Ever since Trump had entered the White House, he has done a 180 on a lot of promises: cutting social security and medicare, prolonging the war in Afghanistan, not providing health care coverage for all, flipping a middle finger to LGBT rights, increasing defense spending while cutting virtually every other government department to tackle the conservative demon that is ‘regulation’ and so on.

But from all his big words and famous statements: ‘build the wall’, ‘crooked Hillary’ and so forth, one quote comes to mind: ‘drain the swamp’.

7 months later, his cosy relationship to big business elites and CEO’s could not be anymore comfortable. From his ‘attempts’ to fight big pharma, cutting back Obama-era climate policies to serve the fossil fuel industry and to signing a $110 billion arms deal with Saudi Arabia, it’s clear at this stage he isn’t draining the swamp, but adding toxic waste to it. One place in particular he flaunts his establishment colors however is the classic staple of Reaganomics: tax giveaways.

Around a month ago, Donald Trump and Foxconn (worlds largest contract electronics manufacturer) CEO Terry Gou announced a $10 billion deal over 4 years that would bring an LCD production plant to Wisconsin in an effort to boost jobs. The Wisconsin state assembly voted 59–30 to approve it, and will now move forward to a state senate vote sometime soon. The deadline for the vote is September 30th.

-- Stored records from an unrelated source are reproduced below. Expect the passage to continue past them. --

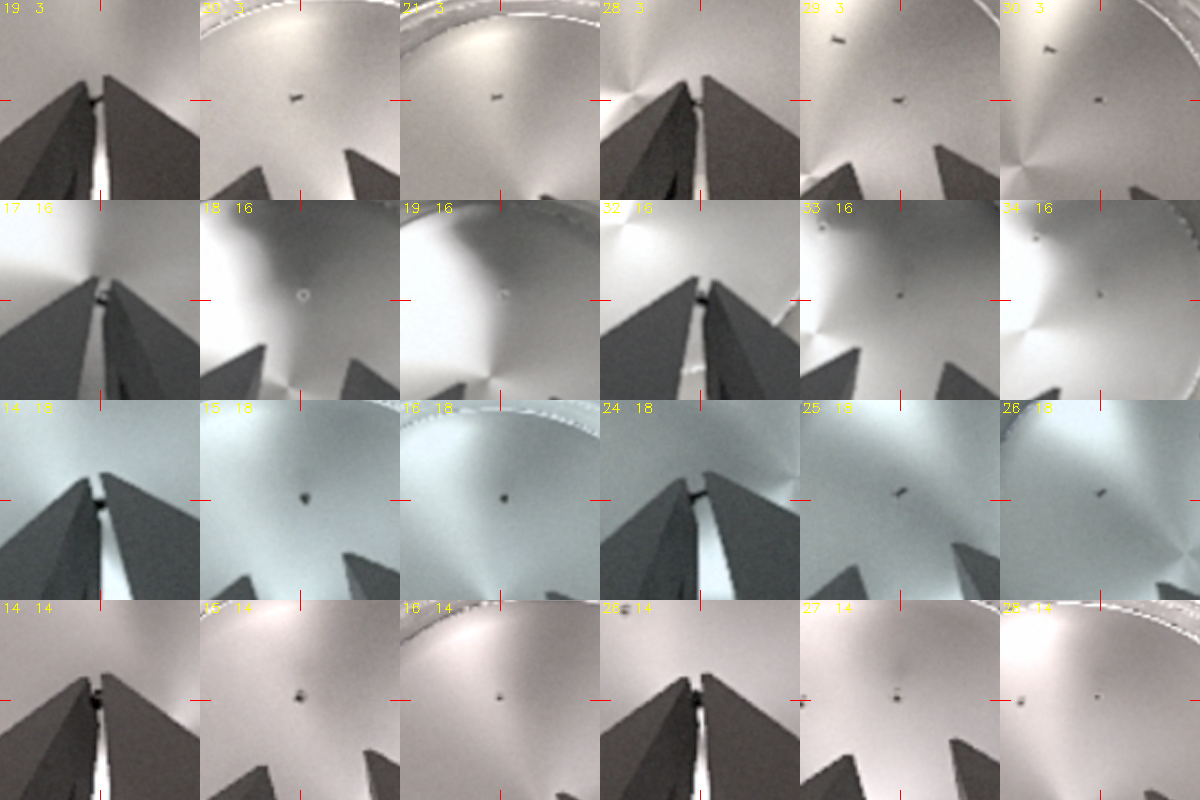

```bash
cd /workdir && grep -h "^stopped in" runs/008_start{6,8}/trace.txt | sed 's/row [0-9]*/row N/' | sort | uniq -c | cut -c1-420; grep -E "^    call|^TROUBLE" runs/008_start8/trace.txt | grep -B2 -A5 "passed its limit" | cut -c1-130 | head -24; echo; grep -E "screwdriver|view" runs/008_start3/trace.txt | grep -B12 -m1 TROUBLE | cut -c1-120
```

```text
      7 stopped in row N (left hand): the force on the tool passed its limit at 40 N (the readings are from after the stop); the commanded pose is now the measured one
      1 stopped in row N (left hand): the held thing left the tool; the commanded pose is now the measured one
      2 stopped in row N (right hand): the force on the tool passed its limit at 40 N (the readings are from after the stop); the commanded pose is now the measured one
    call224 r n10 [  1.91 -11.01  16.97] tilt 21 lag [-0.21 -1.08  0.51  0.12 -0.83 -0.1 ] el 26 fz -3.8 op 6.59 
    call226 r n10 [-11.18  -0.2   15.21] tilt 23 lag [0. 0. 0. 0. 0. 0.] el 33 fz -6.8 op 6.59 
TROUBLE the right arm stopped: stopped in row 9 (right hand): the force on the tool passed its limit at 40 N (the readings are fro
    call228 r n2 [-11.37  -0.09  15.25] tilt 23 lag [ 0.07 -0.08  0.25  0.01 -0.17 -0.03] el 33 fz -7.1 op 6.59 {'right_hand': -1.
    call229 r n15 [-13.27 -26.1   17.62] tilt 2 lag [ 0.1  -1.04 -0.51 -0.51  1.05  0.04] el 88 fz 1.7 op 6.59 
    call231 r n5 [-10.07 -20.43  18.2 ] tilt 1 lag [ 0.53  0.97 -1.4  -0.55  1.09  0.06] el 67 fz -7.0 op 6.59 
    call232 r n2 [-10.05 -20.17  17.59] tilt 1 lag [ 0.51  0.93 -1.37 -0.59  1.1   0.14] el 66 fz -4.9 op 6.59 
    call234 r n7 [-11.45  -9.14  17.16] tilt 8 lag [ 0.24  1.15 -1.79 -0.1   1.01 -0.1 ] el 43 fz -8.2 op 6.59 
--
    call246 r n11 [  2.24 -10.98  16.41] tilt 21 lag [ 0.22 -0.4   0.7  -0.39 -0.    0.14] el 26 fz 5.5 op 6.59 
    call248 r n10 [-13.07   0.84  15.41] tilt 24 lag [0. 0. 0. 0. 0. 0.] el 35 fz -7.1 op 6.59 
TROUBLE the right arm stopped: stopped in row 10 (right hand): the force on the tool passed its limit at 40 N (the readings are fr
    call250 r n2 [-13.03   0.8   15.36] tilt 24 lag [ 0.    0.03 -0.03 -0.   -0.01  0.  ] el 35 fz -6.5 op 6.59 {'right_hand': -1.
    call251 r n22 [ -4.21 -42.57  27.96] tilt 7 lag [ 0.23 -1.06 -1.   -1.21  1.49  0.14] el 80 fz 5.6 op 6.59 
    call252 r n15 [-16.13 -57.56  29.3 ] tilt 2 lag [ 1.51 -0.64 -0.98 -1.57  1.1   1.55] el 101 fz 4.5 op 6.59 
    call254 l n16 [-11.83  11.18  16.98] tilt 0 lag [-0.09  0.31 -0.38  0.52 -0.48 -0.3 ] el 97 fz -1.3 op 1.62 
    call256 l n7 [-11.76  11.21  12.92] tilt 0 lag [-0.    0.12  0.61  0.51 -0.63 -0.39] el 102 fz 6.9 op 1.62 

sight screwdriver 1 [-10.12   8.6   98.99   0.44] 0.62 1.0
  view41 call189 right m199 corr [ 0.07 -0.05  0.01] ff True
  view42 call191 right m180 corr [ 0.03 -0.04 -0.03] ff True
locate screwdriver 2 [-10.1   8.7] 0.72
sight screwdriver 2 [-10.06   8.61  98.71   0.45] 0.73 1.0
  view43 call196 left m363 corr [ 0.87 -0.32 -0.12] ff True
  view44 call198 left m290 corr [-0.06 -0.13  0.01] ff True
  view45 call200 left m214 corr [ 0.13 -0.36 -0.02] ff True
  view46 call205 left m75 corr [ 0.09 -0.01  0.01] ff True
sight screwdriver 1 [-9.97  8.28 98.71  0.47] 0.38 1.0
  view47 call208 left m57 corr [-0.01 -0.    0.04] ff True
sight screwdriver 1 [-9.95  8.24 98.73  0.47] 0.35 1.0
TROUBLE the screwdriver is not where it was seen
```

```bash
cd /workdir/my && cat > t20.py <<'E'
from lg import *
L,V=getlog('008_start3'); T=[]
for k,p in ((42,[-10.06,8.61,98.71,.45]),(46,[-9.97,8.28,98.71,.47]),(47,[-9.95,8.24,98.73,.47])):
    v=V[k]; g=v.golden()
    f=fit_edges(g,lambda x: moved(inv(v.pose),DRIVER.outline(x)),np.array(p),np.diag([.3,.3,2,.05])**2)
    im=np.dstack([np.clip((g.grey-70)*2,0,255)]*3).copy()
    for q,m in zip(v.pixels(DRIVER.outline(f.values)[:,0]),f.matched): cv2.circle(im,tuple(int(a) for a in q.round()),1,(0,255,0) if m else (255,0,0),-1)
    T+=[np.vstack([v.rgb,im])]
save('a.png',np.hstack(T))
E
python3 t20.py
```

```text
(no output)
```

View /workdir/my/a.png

It sounds good on paper; Trump after all promised to bring manufacturing industries back to America and make them stay there (and Foxconn does make parts for Apple), and it is estimated to create between 3,000–13,000 jobs. But there’s a catch.

The Wisconsin taxpayer would have to give out $3 billion in tax subsidies to Mr.Gou.

The subsidy package was negotiated by Wisconsin Governor Scott Walker. The subsidy itself according to the Chicago Tribune includes:

“…tax credits based on jobs created and capital investment, exemptions from environmental regulations and exemptions from state and local sale taxes on construction materials.”

And if you want to do a bit of quick math, Wisconsinites will essentially be paying at least $200,000 for a single job if the deal passes the senate. Furthermore, according to the Washington Post which examined the legislative analysis of the project, it will take 25 years to break even.

To add insult to injury, Illinois has a higher unemployment rate, and it’s a neighboring state. I’ll leave the rest to your imagination.

This whole shady deal, promoted by Trump as some kind of victory for rust belt America, is just a tax giveaway designed to be a jobs booster, but is in reality nothing more than corporate welfare at its finest. Trump virtually cut every departmental budget this year, yet somehow we do have the money for a $3 billion tax break for a jobs deal that may not even pan out. As you’ll begin to see however, tax breaks are Trump’s answer to most things in life.

As the Trump administration are desperately trying to get rid of Obamacare and replace it with Trumpcare, you may be forgiven in thinking that Trump is just, passionate, about healthcare. You gotta give it to the Republicans in some way, they really are persistent. But an article by Robert Reich (served in several administrations, including being the secretary of labor under Bill Clinton) in the Guardian indicates that this whole 8 year ‘healthcare’ tirade has been nothing more than battle to get tax cuts for the 1%.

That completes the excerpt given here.